Росли суходольцы среди жизни глухой, сумрачной, но все же сложной, имевшей подобие прочного быта и благосостояния. Судя по косности этого быта, судя по приверженности к нему суходольцев, можно было думать, что ему и конца не будет. Но податливы, слабы, «жидки на расправу» были они, потомки степных кочевников! И как под сохой, идущей по полю, один за другим бесследно исчезают холмики над подземными ходами и норами хомяков, так же бесследно и быстро исчезали на наших глазах и гнезда суходольские. И обитатели их гибли, разбегались, те же, что кое-как уцелели, кое-как и коротали остаток дней своих. И мы застали уже не быт, не жизнь, а лишь воспоминания о них, полудикую простоту существования. Все реже навещали мы с годами наш степной край. И все более чужим становился он для нас, все слабее чувствовали мы связь с тем бытом и сословием, из коего вышли. Многие из соплеменников наших, как и мы, знатны и древни родом. Имена наши поминают хроники; предки наши были и стольниками, и воеводами, и «мужами именитыми», ближайшими сподвижниками, даже родичами царей. И называйся они рыцарями, родись мы западнее, как бы твердо говорили мы о них, как долго еще держались бы! Не мог бы потомок рыцарей сказать, что за полвека почти исчезло с лица земли целое сословие, что столько нас выродилось, сошло с ума, наложило руки на себя, спилось, опустилось и просто потерялось где-то! Не мог бы он признаться, как признаюсь я, что не имеем мы ни даже малейшего точного представления о жизни не только предков наших, но и прадедов, что с каждым днем все труднее становится нам воображать даже то, что было полвека тому назад!

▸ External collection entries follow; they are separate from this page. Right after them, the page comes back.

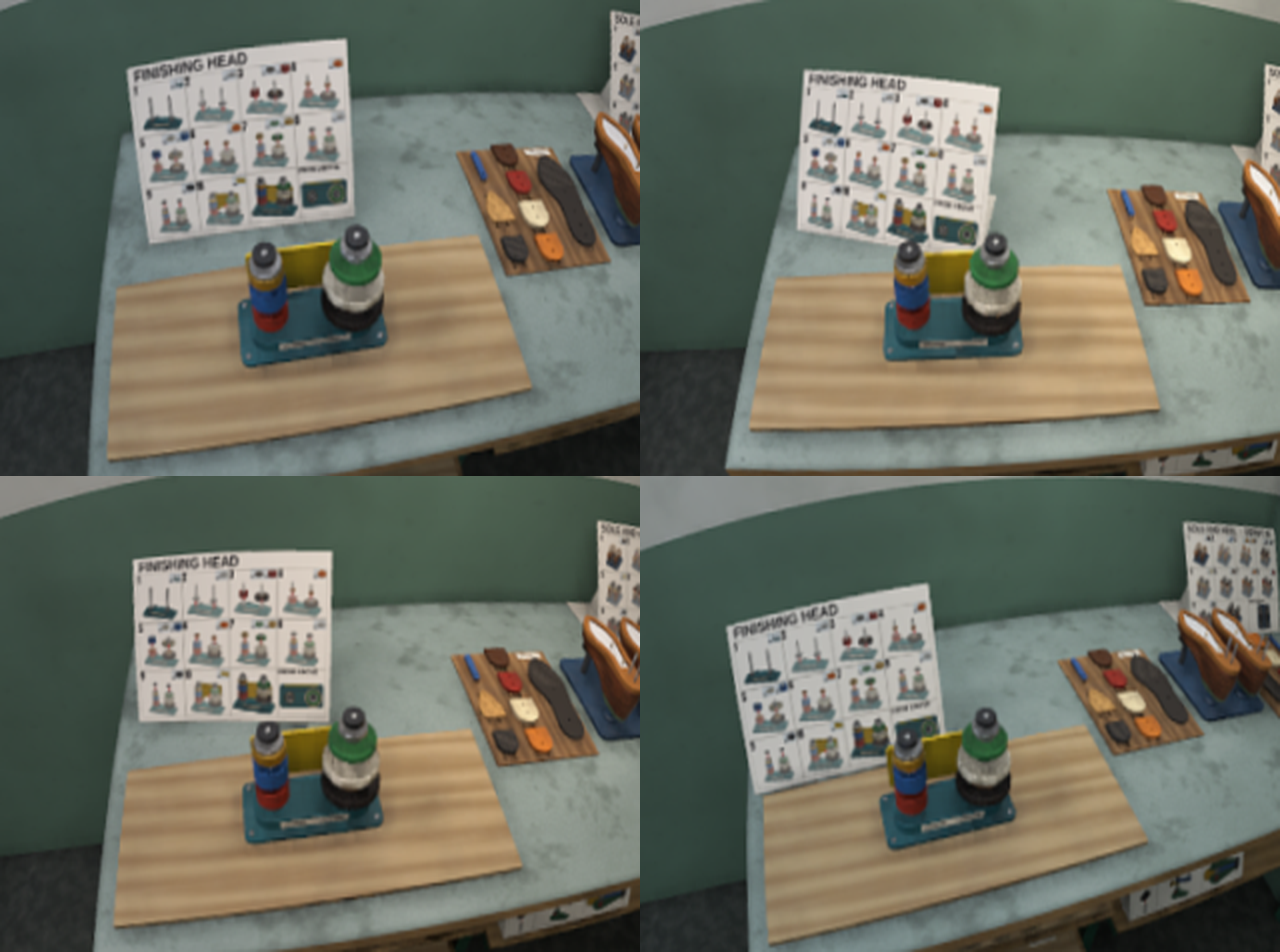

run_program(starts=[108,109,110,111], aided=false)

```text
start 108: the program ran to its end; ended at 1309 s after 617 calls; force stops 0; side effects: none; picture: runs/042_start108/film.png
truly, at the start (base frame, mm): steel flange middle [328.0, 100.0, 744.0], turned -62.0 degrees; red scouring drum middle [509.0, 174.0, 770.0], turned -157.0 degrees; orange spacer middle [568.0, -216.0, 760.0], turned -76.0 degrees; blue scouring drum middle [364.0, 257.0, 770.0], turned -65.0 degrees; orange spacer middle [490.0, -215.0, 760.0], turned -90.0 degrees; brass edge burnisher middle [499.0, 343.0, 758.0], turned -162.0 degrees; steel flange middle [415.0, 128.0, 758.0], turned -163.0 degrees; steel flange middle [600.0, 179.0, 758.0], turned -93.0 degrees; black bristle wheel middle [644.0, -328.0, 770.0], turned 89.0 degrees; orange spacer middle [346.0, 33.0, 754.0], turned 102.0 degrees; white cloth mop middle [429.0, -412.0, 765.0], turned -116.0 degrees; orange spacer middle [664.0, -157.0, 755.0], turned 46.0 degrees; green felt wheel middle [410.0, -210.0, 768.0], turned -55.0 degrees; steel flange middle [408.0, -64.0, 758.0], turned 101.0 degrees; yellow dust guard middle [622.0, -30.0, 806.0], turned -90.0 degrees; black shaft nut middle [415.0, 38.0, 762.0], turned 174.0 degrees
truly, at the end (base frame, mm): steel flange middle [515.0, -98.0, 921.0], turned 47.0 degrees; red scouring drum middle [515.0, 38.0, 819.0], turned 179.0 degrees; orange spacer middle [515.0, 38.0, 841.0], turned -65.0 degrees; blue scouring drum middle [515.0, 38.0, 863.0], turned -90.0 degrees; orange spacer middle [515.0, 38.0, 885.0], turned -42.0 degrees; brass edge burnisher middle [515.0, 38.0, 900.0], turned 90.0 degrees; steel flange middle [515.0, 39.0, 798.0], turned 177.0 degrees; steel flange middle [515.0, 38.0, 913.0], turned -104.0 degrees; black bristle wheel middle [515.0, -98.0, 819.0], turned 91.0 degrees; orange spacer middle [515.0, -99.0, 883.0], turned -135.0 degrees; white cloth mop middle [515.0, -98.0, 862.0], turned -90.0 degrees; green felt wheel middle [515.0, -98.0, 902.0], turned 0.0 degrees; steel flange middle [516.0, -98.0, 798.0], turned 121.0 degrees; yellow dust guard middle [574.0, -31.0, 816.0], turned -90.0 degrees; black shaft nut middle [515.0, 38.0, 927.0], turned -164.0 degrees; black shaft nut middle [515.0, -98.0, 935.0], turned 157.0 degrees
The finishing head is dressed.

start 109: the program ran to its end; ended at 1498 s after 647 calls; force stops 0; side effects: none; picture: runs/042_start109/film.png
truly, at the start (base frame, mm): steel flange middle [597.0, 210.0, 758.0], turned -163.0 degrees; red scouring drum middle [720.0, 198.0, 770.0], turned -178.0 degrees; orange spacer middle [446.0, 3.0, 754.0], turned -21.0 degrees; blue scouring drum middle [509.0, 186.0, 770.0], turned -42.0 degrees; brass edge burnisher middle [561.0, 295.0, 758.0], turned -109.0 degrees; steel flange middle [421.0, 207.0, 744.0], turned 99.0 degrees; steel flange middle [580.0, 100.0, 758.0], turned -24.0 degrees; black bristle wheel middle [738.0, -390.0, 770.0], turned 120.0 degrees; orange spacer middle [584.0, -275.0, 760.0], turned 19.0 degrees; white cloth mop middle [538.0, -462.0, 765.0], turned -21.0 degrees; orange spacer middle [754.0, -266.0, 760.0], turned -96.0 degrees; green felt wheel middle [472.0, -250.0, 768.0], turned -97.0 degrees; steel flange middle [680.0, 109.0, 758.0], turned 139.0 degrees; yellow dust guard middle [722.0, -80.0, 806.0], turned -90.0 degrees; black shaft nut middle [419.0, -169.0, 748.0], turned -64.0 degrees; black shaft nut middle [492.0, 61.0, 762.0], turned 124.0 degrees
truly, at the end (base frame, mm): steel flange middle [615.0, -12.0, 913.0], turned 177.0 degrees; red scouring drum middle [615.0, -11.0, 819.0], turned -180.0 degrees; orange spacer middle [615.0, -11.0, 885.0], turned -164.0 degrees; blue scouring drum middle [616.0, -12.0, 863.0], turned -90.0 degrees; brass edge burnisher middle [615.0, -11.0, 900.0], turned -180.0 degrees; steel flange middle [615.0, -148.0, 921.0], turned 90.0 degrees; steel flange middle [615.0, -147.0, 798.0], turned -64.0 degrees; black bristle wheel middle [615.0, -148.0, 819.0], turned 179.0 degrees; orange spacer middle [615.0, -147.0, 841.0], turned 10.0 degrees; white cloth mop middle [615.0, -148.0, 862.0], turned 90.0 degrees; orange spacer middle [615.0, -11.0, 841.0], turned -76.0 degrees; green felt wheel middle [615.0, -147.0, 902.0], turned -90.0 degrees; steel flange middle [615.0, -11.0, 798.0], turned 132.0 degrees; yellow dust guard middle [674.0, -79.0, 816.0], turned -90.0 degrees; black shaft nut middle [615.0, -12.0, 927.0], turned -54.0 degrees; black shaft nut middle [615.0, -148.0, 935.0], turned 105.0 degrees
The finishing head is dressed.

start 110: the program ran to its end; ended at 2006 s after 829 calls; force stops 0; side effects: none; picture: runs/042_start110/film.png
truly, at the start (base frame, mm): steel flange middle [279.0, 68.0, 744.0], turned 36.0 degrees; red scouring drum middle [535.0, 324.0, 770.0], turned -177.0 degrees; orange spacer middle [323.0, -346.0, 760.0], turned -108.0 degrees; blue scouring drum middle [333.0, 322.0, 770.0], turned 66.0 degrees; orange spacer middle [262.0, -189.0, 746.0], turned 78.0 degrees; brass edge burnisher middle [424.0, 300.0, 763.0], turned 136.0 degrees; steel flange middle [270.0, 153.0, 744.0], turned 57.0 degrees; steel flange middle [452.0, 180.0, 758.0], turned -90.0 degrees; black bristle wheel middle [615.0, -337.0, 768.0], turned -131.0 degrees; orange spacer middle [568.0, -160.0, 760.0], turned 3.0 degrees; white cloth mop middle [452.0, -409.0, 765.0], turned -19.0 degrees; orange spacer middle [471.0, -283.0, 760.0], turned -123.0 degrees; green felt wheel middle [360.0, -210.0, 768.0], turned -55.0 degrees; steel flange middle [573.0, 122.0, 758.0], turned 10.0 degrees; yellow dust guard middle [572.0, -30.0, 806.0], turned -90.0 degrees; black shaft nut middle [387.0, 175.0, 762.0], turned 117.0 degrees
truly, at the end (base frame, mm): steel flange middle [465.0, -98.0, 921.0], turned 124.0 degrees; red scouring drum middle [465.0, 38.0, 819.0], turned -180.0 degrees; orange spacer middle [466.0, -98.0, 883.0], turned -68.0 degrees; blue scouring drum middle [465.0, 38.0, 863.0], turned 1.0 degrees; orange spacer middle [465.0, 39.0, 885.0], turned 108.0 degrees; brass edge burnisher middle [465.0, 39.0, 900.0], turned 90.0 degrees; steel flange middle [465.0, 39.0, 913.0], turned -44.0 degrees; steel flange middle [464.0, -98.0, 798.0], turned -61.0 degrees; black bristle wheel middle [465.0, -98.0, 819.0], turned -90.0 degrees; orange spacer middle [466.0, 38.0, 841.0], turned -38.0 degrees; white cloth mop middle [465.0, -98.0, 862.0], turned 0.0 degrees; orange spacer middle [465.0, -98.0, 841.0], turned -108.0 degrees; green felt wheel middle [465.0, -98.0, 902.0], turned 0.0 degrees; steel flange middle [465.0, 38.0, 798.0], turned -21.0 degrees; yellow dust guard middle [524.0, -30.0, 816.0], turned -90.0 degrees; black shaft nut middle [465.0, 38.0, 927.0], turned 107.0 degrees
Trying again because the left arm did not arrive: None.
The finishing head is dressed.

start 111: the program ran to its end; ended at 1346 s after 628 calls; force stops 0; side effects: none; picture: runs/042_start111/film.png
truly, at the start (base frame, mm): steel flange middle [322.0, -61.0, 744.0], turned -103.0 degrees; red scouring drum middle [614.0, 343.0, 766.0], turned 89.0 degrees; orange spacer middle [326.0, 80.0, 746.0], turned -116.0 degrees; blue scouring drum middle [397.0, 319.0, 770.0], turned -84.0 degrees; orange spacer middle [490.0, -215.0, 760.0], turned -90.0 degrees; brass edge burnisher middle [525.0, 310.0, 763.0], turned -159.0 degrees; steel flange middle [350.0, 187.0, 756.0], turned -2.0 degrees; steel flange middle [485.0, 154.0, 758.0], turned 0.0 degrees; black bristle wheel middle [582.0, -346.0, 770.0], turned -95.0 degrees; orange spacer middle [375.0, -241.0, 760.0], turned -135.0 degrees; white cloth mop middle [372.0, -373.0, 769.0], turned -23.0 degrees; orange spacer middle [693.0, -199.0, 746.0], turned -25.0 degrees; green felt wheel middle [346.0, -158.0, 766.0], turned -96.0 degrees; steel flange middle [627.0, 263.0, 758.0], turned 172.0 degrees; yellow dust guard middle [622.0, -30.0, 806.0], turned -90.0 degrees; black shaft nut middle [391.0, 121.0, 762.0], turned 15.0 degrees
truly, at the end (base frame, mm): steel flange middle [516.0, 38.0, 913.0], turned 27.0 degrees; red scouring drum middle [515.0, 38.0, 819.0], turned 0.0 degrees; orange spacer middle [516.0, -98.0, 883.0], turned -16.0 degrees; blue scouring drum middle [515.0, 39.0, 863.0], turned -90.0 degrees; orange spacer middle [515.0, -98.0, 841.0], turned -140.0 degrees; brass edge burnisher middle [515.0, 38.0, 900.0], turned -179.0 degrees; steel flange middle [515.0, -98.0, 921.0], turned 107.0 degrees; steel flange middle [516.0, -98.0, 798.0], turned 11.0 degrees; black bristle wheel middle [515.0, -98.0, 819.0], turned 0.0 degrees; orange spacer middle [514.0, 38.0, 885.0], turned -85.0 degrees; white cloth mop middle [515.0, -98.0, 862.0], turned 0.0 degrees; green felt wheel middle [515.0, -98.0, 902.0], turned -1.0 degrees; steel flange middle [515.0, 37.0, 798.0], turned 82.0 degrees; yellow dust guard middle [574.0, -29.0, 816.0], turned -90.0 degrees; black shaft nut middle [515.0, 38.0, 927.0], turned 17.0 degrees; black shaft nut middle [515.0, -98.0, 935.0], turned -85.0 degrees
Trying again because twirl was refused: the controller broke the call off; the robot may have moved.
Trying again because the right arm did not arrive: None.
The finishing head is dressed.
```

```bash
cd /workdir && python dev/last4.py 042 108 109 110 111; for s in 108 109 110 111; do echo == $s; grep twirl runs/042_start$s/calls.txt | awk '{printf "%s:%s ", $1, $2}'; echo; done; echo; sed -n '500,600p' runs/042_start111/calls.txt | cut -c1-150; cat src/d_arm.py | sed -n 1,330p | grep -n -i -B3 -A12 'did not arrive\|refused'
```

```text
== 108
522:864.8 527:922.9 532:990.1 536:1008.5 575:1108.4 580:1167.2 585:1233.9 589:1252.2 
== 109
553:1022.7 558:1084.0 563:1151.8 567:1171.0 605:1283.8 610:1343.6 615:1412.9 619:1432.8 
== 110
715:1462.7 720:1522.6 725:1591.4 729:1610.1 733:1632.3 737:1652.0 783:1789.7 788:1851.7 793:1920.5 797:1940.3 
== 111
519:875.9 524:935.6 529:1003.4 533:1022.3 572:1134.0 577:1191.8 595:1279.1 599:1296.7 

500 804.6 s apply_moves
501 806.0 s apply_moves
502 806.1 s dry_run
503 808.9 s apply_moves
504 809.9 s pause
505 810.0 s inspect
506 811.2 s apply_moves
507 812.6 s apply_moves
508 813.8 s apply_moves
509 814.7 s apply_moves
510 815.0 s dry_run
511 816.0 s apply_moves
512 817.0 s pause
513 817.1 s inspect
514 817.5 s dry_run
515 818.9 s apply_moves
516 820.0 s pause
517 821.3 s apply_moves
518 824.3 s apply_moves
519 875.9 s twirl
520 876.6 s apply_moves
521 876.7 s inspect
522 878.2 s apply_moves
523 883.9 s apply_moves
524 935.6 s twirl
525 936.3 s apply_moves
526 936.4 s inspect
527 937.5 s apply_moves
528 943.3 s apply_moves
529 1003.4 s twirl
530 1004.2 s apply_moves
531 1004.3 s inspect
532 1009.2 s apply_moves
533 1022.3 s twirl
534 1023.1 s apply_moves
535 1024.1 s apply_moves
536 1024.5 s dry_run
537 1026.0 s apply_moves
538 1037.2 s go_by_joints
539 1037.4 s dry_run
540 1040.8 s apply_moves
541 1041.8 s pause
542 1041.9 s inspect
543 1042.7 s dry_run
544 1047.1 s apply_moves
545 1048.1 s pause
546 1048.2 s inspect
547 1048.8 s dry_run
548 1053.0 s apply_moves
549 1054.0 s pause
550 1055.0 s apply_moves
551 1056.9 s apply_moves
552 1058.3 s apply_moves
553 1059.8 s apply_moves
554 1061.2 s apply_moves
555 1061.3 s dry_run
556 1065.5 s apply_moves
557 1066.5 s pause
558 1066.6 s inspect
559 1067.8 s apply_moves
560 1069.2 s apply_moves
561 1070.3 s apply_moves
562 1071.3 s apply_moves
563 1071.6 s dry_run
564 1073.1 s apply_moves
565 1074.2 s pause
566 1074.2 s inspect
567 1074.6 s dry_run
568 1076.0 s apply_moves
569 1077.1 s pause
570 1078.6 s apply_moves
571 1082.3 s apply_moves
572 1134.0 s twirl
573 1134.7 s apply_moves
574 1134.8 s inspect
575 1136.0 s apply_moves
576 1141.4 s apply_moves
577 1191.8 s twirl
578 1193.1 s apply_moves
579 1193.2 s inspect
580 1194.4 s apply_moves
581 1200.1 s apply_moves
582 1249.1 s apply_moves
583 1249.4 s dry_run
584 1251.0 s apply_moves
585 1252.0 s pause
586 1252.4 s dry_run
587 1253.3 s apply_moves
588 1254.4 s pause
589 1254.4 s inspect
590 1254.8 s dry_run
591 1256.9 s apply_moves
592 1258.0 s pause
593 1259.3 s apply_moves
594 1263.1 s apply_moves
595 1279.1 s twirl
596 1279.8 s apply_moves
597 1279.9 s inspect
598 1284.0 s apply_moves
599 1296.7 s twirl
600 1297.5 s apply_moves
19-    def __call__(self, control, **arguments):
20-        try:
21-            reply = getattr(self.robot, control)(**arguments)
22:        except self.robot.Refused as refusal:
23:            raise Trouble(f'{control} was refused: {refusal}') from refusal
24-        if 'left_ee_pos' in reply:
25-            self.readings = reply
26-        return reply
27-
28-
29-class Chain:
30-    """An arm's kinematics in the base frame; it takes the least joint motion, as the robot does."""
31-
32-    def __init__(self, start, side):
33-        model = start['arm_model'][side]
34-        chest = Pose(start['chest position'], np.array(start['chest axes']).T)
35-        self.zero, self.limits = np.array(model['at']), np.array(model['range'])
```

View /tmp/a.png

То место, где стояла луневская усадьба, было уже давно распахано и засеяно, как распахана, засеяна была земля на местах многих других усадеб. Суходол еще кое-как держался. Но, вырубив последние березы в саду, по частям сбыв почти всю пахотную землю, покинул ее даже сам хозяин ее, сын Петра Петровича, – ушел на службу, поступил кондуктором на железную дорогу. И тяжело доживали свои последние годы старые обитательницы Суходола – Клавдия Марковна, тетя Тоня, Наталья. Сменялась весна летом, лето осенью, осень зимою… Они потеряли счет этим сменам. Они жили воспоминаниями, снами, ссорами, заботами о дневном пропитании. Летом те места, где прежде широко раскидывалась усадьба, тонули в мужицких ржах: далеко стал виден дом, окруженный ими. Кустарник, остаток сада, так одичал, что перепела кричали у самого балкона. Да что лето! «Летом нам рай!» – говорили старухи. Долги, тяжки были дождливые осени, снежные зимы в Суходоле. Холодно, голодно было в пустом разрушающемся доме. Заметали его вьюги, насквозь продувал морозный сарматский ветер. А топить – топили очень редко. По вечерам скудно светила из окон, из горницы старой барыни, – единственной жилой горницы, – жестяная лампочка. Барыня, в очках, в полушубке и валенках, вязала чулок, наклоняясь к ней. Наталья дремала на холодной лежанке. А барышня, похожая на сибирского шамана, сидела в своей избе и курила трубку. Когда не бывала тетя в ссоре с Клавдией Марковной, ставила Клавдия Марковна лампочку свою не на стол, а на подоконник. И сидела тетя Тоня в странном слабом полусвете, доходившем из дома во внутренность ее ледяной избы, заставленной обломками старой мебели, заваленной черепками битой посуды, загроможденной рухнувшим набок фортепиано. Такая ледяная была эта изба, что куры, на заботы о которых направлены были все силы тети Тони, отмораживали себе лапы, ночуя на этих черепках и обломках…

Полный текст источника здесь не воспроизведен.